The ensuing truck trip to visit his neighbors and the woman in the swamp is shot like a descent into Hell, and Henriksen’s stoicism lasts until the creature reveal. My partner noted that Pumpkinhead is one of the more interesting day-for-night movies out there, and I have to agree. That golden death scene echoes through the first kill, through the chases and through the grisly climax. Throwing up scenes to compare light levels, etc. leads to a bit of a breakdown if we get too analytical, but the sum effect is more important than what time it actually is in any given moment. What matters is the mood built by all that unearthly filtered light.
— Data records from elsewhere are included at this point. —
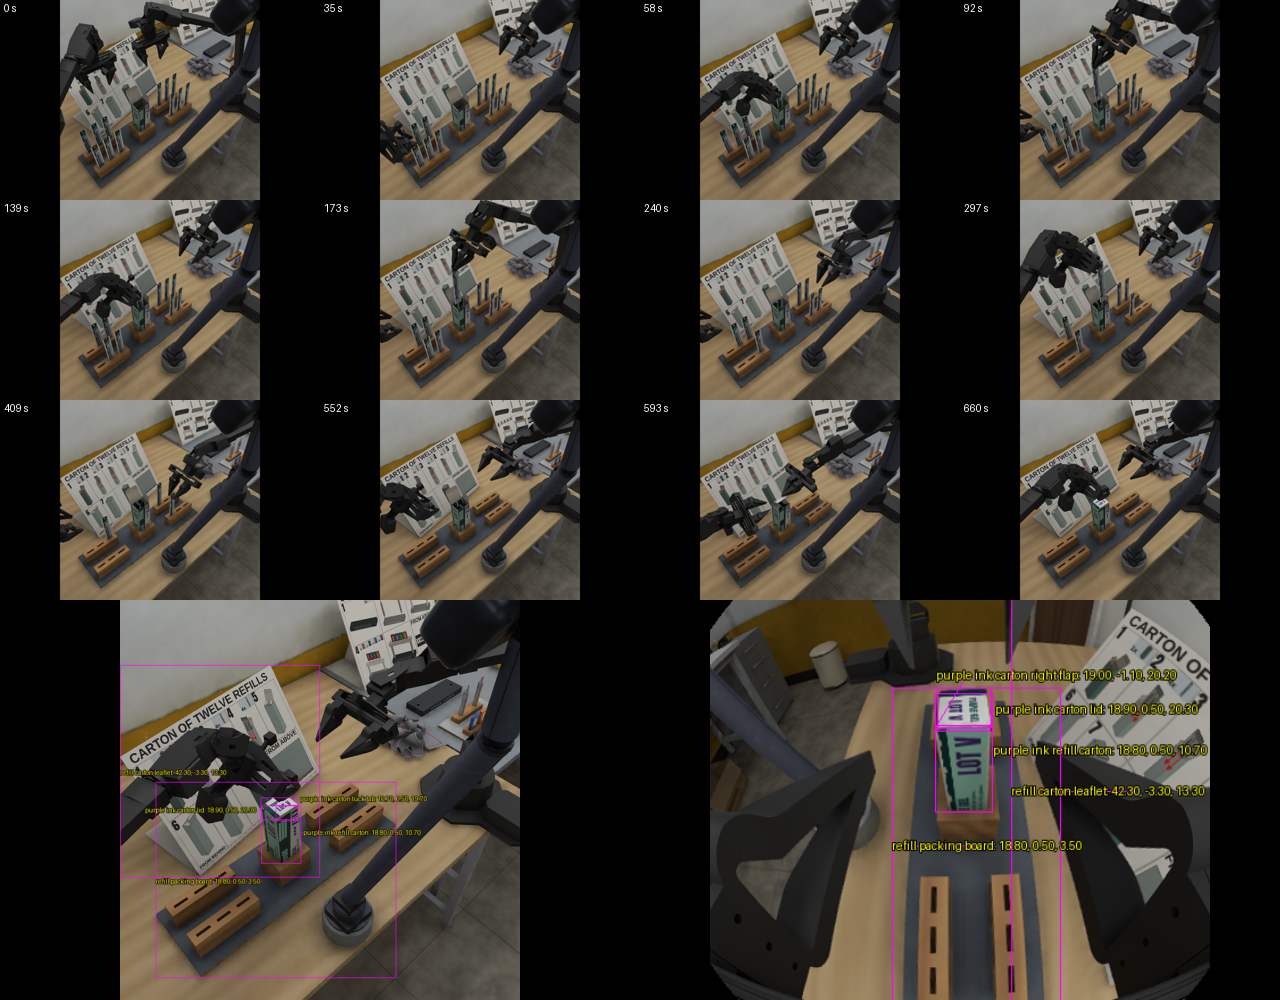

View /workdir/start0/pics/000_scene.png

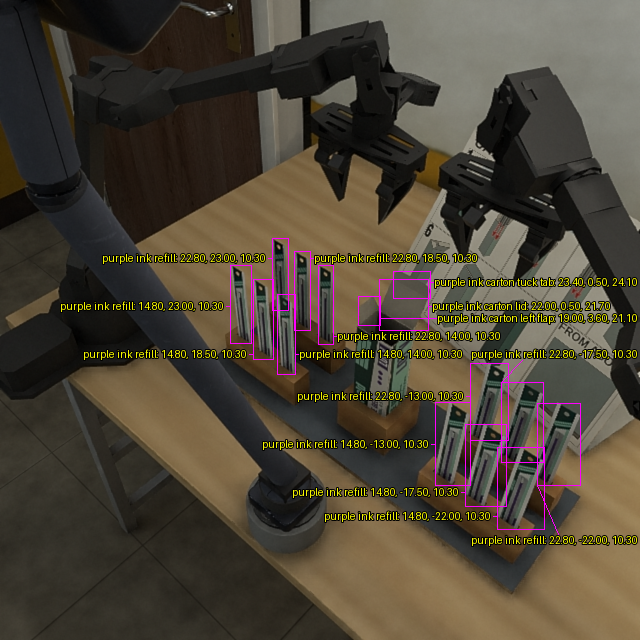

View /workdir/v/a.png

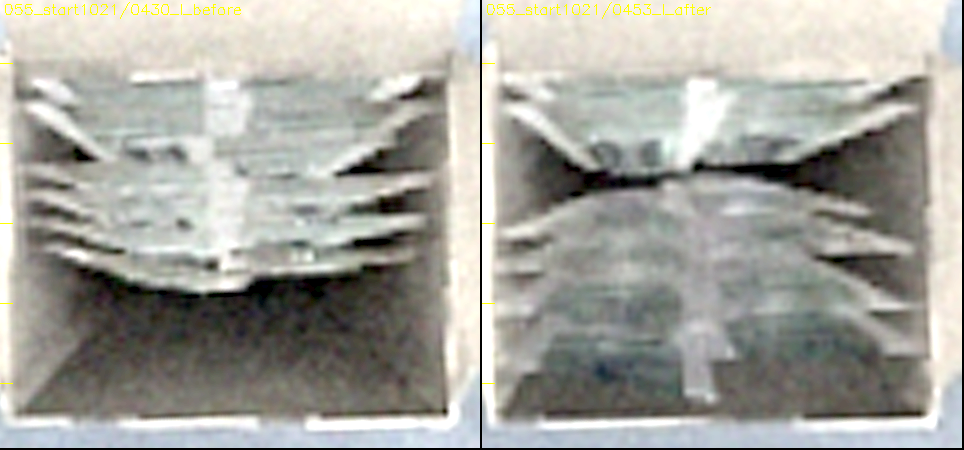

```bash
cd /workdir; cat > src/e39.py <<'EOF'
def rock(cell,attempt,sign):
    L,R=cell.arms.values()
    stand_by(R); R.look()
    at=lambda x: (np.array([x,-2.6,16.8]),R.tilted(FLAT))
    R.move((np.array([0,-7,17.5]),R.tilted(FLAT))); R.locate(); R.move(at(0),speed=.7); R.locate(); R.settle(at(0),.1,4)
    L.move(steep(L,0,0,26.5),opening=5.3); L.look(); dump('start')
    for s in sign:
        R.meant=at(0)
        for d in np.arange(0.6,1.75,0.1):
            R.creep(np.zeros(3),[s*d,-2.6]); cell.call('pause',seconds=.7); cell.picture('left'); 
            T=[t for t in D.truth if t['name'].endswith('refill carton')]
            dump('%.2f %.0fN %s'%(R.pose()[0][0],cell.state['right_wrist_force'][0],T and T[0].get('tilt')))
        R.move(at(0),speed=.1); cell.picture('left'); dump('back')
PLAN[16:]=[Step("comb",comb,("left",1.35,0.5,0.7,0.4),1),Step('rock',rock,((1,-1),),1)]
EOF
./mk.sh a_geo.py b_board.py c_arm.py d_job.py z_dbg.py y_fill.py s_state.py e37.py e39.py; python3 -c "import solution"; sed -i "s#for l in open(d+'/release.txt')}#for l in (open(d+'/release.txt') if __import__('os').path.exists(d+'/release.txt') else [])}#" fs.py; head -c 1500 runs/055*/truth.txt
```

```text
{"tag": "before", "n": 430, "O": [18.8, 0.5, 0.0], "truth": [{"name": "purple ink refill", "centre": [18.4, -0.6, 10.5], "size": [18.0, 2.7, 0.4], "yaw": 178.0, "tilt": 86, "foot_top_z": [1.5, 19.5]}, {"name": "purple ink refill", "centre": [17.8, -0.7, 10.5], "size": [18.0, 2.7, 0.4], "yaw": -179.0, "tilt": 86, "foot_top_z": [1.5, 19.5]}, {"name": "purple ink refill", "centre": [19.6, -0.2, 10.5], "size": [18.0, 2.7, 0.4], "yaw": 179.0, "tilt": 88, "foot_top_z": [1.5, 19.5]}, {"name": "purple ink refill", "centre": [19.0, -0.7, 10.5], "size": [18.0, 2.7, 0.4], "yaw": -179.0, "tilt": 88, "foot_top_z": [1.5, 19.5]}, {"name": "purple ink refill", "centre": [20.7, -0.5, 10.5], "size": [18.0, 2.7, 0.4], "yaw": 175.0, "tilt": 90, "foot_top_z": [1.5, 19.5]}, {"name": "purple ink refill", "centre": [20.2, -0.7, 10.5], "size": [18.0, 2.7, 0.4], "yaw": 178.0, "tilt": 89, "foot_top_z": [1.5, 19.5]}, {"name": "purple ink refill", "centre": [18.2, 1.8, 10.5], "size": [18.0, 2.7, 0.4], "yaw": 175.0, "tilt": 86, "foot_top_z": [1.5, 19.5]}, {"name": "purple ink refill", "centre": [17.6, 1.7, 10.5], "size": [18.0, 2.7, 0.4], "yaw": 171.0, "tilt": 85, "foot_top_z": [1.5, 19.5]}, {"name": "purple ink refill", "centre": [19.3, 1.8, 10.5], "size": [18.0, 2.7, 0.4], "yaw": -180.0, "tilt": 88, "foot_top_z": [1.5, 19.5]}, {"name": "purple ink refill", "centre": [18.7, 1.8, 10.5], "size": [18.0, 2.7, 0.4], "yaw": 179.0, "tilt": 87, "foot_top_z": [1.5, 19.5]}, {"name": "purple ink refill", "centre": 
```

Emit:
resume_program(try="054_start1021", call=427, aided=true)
Another great thing about Pumpkinhead is the absolute trust it places in its audience. I notice this more often now because there’s so little of that trust in modern cinema and T.V. We have everything explained visually and, often, through dialogue either during a flashback (a top pet peeve) or in an exposition dump moments after an image. I would rather be confused by a time jump or “missing” piece of dialogue than beaten about the neck and shoulders as routinely as I am when watching something modern. Pumpkinhead shorthands quite a bit of disbelief and explanation. Something bad has happened, and something bad is out there now. That’s about all we need to get things rolling, and no one ever slams the brakes to try and stretch out the tension in an obvious way. Some of the performances are odd at times and there are lines that make you roll your eyes, but overall? Pumpkinhead doesn’t really give a shit about your skepticism, and does not apologize for its premise or its execution. Well done.
Phantasm Gives Zero Fucks
Good pulp is about butts in seats, dollars in your pocket and commitment to the bit. Connective tissue be damned! Phantasm is a staunch, unapologetic film that is actually several films jammed together for maximum surreal effect. It’s the last major franchise hurdle for me save Child’s Play which remains a hard sell thanks to video box trauma as a kid. I’ll get there because I can’t miss out on Brad Dourif in anything, but it’s still difficult for me to get over decades of nightmares. I fucking hate dolls.
Phantasm is inexplicable, but damn if it isn’t a memorable experience. The movie puzzles and at times frustrates, but there are big intentional laughs and surprising emotional twists that kept me glued to screen. Coscarelli goes for Italian horror visuals with the mausoleum scene and decks it out with blue-veined “marble” and lush, red curtains. It’s a decadent circle-jerk of visual symmetry, shadow and lengthy shots that I enjoyed immensely. We visit that set quite a bit and it’s a great scaffold for the far weirder portal scene, in which a blinding white closet filled with barrel pods gives way to an interplanetary hell-window decked out in an echo of that lovely red. We also see someone get their brain drilled by a very pissed-off metal sphere that first drips, then spouts, blood all over that polished floor. Hooray!

I love that Coscarelli and the team don’t bother to explain anything, or even really ask themselves, “How much is too much?” Unholy mortician deadlifting a coffin festooned with unpleasantly garish floral arrangements? Check. Finger-cum-extremely homicidal hair spider? Check. Murder Jawas? Check. None of this makes any sense if you try to string it together, but if you’re invested at any point you just don’t care. Phantasm trucks on its mood and proven ability to flirt with the line between dream and reality in a linear medium. The film spends just as much time on its measured daylight scenes as it does getting weird when the sun goes down, and the ultimate effect is a pretty sophisticated artifact.
The static shot where Michael Baldwin tears screaming across the cemetery grounds while his brother tries to get it on with the shape-shifted Tall Man is the highlight of the film for me. It’s the Marx Brothers gag coupled with Bill Thornbury’s line (quoted from memory here): “Hey, that’s my brother. I think he has some kind of problem!” Absolute gold.
Coscarelli kicks you in the nuts with a dream-within-a-dream-within-a-dream ending, which horror fans apparently did NOT appreciate when the film first came out. I say, to hell with them. Phantasm made me belly laugh and legitimately disturbed the hell out of me at multiple points. Job done, and done well. Also, it’s in the name? So, joke’s on you, pretty much.